Israel will resume the transfer of Palestinian tax revenue funds that it froze after a unity deal between rival Fatah and Hamas, Strategic Affairs Minister Moshe Yaalon said Monday.
"We have unblocked the funds because we have established that the agreement between Fatah and Hamas has had no effect, the security cooperation (between Israel and the Palestinian Authority) continues on the ground," Yaalon told Israeli public radio.
But Yaalon, who also serves as a member of Israel's security cabinet, said he could not rule out the possibility that the funds would be frozen in the future.
"We will continue to verify that the money is not going into the accounts of terrorist organizations. If we believe that is the case, we will stop the transfers again," he said.
Israel announced on May 1 that it would delay the transfer of $86 million to the Palestinian Authority, in the wake of a surprise unity deal between the rival Fatah and Hamas Palestinian movements.

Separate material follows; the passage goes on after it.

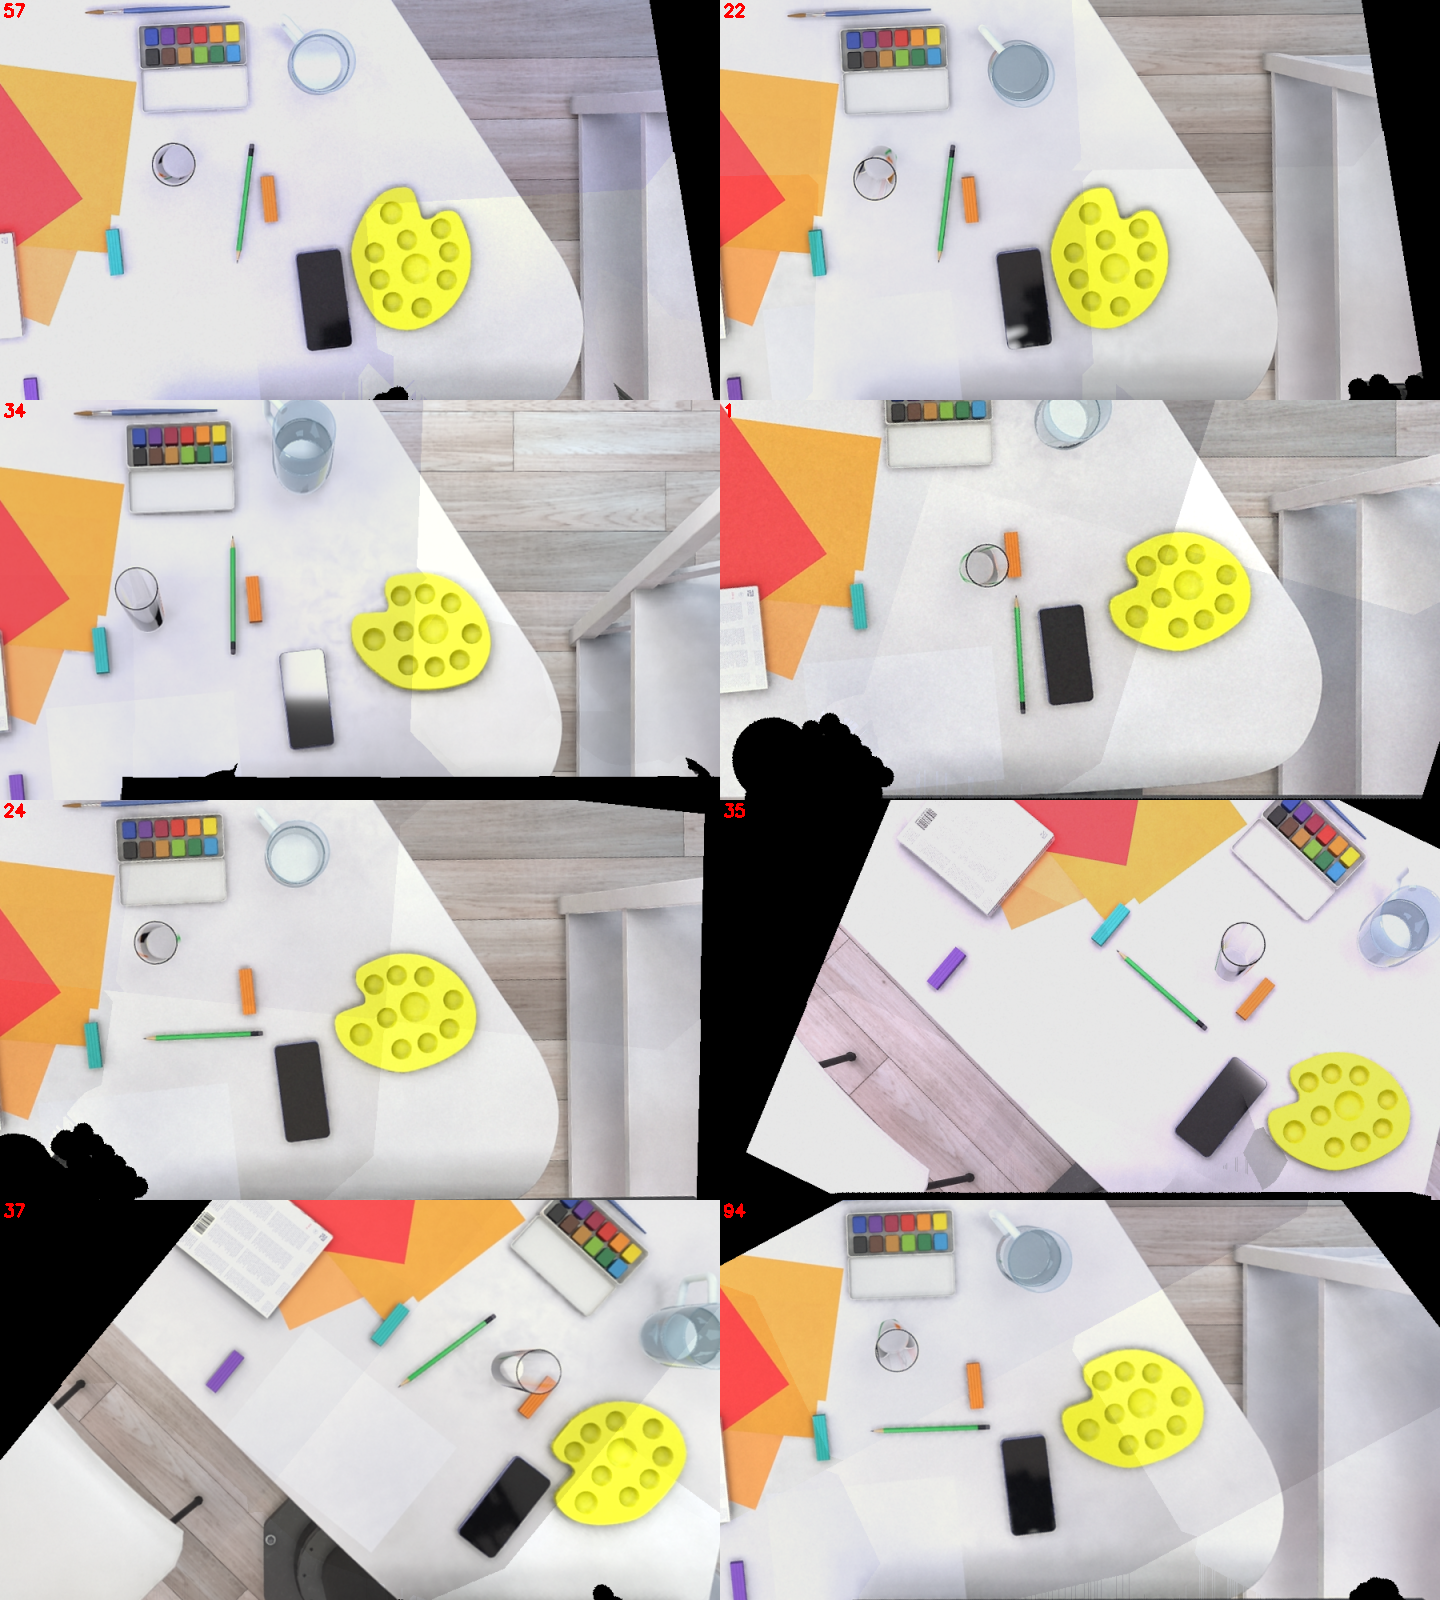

At the time, Israeli Finance Minister Yuval Steinitz said it would be up to Palestinian president Mahmud Abbas and Prime Minister Salam Fayyad to "prove" that the money would not fall into Hamas's hands.
He warned that any "communal fund would finance the terrorist activities of Hamas, and we want it established that there will be two separate funds."
On Sunday night, Fayyad's office said in a statement that they had been informed that the transfers would be resuming by U.S. Secretary of State Hillary Clinton and Tony Blair, the special envoy for the international Middle East negotiating Quartet.
"Fayyad received phone calls from U.S. Secretary of State Hillary Clinton and the Quartet special envoy Tony Blair, who informed him of the Israeli prime minister's decision to end the freeze on Palestinian Authority funds," it said.
Israel's decision to freeze the transfers was criticized across the international community, garnering objections from United Nations Secretary General Ban Ki-moon and European leaders.
It was also criticized by some members of the Israeli government who judged it hasty and warned it was a violation of Israel's obligation under the 1994 Paris Accords, which require the Jewish state to transfer Palestinian tax and custom revenue it collects at ports and border crossings.
The revenue accounts for around a third of the Palestinian Authority's budget and Fayyad had warned that the freeze left the government unable to pay the salaries of some 150,000 Palestinian government workers.